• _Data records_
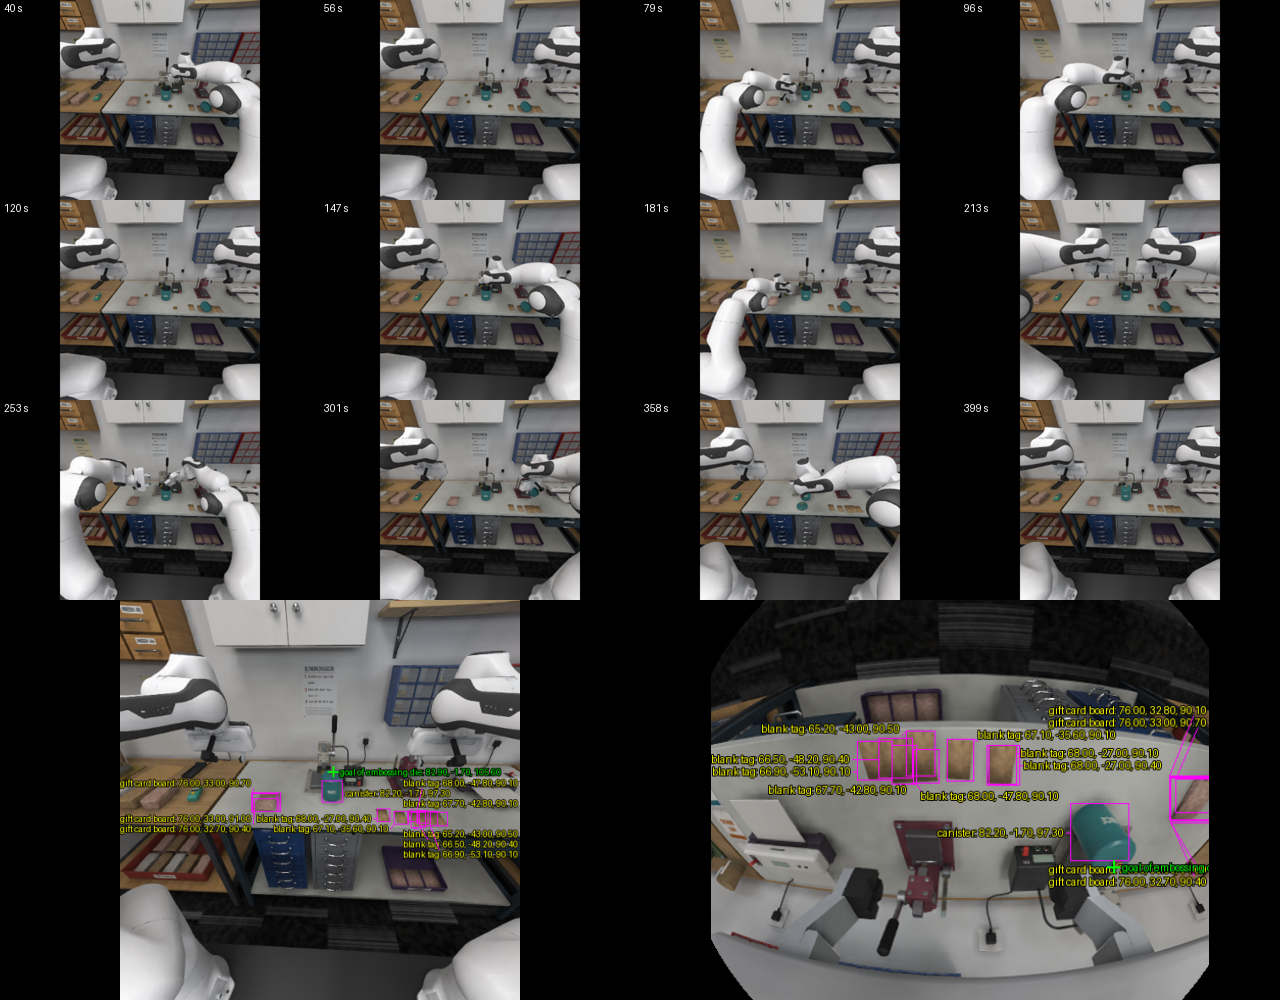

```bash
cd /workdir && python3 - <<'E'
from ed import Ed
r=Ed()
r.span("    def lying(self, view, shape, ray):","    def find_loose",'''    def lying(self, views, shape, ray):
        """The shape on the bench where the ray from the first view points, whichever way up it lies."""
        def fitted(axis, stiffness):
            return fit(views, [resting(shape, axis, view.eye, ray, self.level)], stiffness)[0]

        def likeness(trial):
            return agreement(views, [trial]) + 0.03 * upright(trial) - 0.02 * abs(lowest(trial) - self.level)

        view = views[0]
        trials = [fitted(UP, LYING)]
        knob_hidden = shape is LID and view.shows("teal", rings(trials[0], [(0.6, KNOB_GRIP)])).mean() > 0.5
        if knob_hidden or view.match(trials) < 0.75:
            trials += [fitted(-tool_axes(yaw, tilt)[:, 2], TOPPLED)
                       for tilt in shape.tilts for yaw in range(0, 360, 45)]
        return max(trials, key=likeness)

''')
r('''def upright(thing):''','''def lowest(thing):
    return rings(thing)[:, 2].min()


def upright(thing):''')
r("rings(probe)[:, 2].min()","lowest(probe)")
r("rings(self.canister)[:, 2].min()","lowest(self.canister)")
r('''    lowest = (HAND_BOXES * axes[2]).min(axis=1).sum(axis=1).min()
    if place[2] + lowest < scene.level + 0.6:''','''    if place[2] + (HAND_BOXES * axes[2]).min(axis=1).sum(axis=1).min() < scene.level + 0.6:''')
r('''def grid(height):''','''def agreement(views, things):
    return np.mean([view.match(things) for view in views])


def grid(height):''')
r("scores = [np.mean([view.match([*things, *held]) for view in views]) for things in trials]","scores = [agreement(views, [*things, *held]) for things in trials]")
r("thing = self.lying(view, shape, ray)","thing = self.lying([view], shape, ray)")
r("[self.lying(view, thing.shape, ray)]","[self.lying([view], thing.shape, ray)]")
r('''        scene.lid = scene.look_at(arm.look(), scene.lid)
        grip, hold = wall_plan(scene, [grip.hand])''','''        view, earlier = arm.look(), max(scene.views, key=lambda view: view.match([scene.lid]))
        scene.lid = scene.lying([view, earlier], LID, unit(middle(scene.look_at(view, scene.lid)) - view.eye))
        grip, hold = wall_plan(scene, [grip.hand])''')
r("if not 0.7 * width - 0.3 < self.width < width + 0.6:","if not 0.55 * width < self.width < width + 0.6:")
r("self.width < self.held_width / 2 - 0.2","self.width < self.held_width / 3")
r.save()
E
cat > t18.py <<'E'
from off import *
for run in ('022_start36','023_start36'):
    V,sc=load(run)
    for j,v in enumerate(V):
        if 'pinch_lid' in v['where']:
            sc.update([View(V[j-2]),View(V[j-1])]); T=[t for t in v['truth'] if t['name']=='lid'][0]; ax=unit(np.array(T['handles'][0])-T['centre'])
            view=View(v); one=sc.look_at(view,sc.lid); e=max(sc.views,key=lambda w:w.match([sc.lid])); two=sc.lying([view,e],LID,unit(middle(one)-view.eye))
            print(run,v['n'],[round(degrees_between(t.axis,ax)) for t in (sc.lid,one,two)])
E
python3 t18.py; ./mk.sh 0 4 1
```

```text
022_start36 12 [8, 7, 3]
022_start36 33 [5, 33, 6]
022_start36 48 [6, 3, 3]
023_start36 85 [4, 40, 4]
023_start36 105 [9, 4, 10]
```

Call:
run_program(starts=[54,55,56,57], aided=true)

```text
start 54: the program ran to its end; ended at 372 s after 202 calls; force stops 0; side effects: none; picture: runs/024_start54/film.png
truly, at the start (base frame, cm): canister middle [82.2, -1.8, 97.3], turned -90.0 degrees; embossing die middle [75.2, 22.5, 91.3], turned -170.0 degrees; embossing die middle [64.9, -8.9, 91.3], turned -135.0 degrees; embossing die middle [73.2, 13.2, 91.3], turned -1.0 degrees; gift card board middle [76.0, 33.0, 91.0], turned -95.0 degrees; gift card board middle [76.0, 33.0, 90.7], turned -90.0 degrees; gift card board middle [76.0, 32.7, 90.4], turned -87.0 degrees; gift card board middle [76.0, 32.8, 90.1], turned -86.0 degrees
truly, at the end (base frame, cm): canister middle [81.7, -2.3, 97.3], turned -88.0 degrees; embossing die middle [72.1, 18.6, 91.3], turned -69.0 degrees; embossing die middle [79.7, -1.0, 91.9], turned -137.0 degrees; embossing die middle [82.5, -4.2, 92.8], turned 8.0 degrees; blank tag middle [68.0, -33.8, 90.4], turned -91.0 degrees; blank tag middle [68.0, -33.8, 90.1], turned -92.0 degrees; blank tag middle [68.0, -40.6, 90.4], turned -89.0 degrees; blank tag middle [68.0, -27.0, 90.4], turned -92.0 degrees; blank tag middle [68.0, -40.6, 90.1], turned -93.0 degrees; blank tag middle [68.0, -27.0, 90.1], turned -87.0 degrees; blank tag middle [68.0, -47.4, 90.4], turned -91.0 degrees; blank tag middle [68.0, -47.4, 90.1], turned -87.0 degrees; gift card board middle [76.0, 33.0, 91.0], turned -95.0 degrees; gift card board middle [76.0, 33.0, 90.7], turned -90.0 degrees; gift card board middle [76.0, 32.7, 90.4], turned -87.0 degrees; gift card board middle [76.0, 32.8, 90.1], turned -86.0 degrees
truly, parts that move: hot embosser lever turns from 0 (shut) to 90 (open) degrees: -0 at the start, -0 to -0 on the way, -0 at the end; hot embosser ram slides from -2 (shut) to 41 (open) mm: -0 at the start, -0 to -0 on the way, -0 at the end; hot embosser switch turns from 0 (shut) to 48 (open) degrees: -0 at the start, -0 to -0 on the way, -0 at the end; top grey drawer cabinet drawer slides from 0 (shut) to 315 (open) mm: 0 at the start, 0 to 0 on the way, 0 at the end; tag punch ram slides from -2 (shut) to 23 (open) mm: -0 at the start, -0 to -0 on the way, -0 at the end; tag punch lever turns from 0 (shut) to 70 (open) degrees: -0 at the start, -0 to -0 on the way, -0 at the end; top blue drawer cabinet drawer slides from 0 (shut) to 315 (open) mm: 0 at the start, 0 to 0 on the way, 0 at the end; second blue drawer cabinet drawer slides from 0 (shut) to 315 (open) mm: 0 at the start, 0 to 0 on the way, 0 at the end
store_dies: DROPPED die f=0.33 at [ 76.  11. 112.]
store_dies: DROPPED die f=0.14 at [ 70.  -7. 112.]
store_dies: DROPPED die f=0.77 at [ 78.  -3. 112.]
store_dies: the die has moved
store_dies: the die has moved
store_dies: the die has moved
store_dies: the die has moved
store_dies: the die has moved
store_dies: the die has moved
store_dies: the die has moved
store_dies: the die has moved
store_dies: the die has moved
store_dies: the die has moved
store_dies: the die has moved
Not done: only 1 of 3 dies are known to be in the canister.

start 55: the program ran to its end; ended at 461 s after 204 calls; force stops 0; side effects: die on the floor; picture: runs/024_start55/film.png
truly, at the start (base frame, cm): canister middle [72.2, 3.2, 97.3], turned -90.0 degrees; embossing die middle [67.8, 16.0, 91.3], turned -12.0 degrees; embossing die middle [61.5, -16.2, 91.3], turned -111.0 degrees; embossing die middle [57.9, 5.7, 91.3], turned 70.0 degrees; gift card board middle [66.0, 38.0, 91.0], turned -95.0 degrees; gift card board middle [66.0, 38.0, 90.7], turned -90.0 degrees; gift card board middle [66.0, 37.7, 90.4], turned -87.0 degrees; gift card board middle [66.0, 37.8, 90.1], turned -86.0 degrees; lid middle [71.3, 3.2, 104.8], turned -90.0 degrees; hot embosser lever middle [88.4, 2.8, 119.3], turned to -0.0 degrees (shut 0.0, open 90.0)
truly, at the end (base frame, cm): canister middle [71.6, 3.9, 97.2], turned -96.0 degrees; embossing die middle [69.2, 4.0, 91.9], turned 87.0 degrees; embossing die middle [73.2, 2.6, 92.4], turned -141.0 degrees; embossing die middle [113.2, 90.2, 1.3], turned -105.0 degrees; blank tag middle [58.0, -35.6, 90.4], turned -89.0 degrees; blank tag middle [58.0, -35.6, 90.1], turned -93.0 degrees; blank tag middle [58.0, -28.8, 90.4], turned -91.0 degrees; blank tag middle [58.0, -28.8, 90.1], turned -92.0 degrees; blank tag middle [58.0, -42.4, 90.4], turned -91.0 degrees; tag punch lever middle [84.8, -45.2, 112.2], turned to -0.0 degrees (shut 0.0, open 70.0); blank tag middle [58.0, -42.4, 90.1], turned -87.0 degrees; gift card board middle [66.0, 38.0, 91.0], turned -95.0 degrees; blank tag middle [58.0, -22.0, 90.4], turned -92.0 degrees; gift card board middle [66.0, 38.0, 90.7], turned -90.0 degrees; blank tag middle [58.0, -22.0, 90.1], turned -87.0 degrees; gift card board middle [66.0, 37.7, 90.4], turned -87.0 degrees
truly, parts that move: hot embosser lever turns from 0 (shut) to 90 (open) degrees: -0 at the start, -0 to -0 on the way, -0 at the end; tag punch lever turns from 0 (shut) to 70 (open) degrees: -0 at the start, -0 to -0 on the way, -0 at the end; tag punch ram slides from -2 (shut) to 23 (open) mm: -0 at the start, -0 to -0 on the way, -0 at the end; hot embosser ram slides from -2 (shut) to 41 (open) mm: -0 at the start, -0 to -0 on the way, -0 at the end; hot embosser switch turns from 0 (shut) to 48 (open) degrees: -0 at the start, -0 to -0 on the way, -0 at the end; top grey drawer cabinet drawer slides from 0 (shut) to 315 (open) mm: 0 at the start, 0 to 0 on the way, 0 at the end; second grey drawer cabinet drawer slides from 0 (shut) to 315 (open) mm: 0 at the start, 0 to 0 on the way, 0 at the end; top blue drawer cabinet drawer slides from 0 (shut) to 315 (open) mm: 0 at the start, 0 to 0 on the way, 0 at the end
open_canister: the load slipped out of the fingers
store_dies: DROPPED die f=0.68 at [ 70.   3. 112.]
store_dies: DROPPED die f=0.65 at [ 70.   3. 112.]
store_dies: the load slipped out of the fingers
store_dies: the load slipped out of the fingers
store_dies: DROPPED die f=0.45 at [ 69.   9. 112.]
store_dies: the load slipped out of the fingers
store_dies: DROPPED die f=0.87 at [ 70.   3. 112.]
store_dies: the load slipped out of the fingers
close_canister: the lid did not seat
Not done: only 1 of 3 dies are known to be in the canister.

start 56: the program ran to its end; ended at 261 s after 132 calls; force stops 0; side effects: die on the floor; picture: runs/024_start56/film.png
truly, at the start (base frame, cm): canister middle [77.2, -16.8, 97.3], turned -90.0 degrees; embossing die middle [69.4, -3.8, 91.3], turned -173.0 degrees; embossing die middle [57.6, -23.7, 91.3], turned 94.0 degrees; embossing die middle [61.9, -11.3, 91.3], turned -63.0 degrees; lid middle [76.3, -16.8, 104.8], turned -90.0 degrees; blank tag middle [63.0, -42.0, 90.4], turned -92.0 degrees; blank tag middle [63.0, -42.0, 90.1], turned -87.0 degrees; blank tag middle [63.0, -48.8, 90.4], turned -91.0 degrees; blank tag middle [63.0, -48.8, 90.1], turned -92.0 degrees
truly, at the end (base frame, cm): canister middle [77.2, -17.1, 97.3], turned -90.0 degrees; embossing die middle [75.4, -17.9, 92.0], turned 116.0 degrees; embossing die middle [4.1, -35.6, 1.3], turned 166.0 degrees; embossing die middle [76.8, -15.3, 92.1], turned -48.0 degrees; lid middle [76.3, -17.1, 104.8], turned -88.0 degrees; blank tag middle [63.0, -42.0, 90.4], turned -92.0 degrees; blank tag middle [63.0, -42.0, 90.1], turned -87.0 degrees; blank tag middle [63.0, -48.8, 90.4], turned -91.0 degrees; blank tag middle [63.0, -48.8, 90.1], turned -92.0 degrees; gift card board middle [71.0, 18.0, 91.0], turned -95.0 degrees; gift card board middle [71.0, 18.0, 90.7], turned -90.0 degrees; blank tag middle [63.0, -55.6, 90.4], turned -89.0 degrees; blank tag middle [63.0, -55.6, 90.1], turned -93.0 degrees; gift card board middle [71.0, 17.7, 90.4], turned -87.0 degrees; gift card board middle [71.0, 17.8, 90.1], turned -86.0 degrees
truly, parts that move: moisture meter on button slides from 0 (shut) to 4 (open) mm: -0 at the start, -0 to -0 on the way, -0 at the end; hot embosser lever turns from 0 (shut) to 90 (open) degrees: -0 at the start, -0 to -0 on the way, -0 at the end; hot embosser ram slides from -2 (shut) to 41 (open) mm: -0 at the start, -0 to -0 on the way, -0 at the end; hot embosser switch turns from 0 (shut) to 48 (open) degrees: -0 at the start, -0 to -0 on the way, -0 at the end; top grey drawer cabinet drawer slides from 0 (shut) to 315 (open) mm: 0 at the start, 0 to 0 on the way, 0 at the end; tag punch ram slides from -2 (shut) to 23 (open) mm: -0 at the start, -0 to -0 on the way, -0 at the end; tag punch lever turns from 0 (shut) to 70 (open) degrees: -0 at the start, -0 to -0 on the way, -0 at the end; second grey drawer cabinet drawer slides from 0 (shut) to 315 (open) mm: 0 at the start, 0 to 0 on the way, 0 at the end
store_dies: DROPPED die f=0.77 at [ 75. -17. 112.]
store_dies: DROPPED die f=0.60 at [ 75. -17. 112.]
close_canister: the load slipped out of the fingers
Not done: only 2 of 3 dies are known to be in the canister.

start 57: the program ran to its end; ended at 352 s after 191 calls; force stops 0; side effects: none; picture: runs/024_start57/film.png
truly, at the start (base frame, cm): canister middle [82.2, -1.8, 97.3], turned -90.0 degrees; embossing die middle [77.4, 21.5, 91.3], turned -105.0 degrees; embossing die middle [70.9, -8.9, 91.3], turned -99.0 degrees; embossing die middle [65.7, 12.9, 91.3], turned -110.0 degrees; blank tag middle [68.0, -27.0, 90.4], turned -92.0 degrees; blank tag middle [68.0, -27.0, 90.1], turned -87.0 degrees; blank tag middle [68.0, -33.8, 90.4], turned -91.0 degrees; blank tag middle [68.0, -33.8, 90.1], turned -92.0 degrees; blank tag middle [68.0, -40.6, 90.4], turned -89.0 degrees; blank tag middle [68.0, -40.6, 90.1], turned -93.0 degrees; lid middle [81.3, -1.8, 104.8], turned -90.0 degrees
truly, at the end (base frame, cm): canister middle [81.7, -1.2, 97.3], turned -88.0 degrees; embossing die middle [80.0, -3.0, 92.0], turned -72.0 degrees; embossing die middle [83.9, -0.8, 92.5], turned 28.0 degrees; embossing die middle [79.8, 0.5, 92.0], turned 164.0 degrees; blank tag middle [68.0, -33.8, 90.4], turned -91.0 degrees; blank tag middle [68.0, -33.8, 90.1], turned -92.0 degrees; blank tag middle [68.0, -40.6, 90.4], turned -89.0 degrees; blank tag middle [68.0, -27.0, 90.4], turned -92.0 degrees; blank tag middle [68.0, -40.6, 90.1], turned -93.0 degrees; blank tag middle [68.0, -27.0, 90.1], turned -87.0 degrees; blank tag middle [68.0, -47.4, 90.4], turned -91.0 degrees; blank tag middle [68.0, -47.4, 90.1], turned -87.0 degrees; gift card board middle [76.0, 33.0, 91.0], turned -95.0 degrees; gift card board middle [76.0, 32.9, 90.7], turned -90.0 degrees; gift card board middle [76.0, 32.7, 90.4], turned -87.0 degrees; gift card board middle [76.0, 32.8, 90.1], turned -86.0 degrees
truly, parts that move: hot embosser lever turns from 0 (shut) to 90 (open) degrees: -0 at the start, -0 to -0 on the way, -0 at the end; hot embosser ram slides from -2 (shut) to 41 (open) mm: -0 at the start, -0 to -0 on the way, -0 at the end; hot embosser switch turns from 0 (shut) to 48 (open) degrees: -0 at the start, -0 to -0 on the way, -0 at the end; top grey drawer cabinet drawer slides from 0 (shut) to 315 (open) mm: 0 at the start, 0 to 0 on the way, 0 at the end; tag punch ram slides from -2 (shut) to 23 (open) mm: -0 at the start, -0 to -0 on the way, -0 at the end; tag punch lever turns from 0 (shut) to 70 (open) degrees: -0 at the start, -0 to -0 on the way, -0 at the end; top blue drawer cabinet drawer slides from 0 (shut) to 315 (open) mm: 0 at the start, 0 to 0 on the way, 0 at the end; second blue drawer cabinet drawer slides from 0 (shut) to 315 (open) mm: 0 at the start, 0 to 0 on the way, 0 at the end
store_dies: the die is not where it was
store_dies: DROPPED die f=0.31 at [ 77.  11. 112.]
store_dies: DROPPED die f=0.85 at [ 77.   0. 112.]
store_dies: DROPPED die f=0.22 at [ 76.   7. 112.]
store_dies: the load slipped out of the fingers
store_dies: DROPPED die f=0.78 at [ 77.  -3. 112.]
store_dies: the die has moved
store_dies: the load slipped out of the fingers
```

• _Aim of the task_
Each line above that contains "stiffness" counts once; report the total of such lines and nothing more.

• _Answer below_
2